Meskipun frekuensi transaksi via channel digital terus meningkat seiring dengan pertumbuhan nasabah BCA, nilai transaksi di kantor cabang masih berkontribusi sekitar 32 persen dari total nilai transaksi BCA pada kuartal I 2024.
“Oleh karena itu, kami menilai kehadiran kantor cabang masih memiliki peran penting dalam memberikan pelayanan kepada nasabah, dan tidak seluruh transaksi dapat digantikan sepenuhnya dengan digital,” kata Hera.
Hingga Maret 2024, BCA memiliki 1.258 kantor cabang yang tersebar di berbagai wilayah di Indonesia. Dari jumlah tersebut, lebih dari 80 persen di antaranya telah menerapkan inovasi perangkat dan aplikasi pendukung digital.

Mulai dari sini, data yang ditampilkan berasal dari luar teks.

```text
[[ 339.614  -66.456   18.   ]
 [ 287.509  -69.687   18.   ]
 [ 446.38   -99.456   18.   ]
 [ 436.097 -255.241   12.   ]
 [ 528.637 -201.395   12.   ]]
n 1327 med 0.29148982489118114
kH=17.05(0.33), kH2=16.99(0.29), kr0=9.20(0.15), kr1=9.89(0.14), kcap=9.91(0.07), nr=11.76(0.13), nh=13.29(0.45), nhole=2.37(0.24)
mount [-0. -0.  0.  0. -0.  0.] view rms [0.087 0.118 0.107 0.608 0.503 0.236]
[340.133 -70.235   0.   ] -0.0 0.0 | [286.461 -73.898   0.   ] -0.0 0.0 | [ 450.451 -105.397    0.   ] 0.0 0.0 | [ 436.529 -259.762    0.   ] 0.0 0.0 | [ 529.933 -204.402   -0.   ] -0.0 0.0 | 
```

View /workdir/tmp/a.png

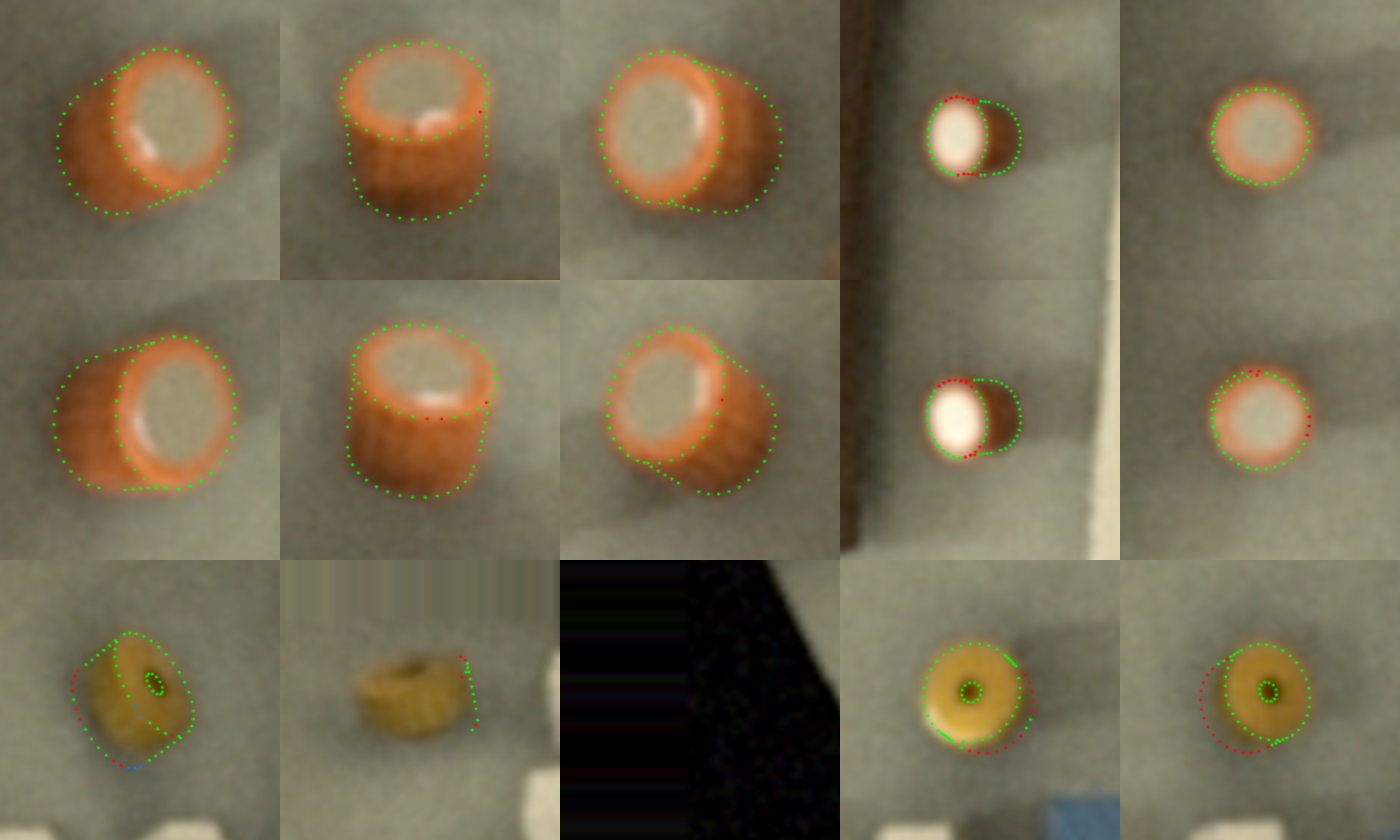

Adapun saat ini jumlah kantor cabang BCA tersebut masih mencatatkan tren peningkatan dari Maret 2023 yang sejumlah 1.247.
Selanjutnya, ada PT Bank Hibank Indonesia adalah anak usaha dari PT Bank Negara Indonesia (Persero) Tbk (BNl) yang bergerak di bidang perbankan digital.
Direktur Utama BNI, Royke Tumilaar mengatakan, saat ini kebutuhan dari nasabah sudah beralih ke digital. Sehingga layanan secara digital sudah menjadi keharusan untuk bank mengakuisisi nasabah yang berkualitas.
“Digital terbukti memudahkan transaksi nasabah, bisa dilihat dari saldo tabungan per nasabah yang sudah menggunakan channel digital mencapai 160 persen lebih tinggi dibandingkan nasabah yang tidak menggunakan channel digital, serta frekuensi transaksi yang lebih tinggi. Hal ini tentunya mendorong kinerja bisnis bank,” kata Royke.
Royke mengakui bahwa adanya keuntungan bisnis ketika perusahaan menghadirkan layanan digital. Menurutnya, nasabah yang bertransaksi di channel digital memiliki saldo tabungan lebih tinggi. Hal ini dapat membantu bank untuk menekan cost of fund atau biaya dana.
“Sehingga engagement Nasabah dengan bank karena mereka nyaman bertransaksi bukan karena special rate yang tidak sustain,” ujar Royke.
“Kami melihat ruang untuk memenuhi kebutuhan Nasabah masih cukup banyak, kemudahan dan kenyamanan bertransaksi sudah menjadi hygiene factor, sehingga added value yang saat ini dicari yaitu pengelolaan keuangan dan personalisasi yang dapat diberikan kepada nasabah,” katanya.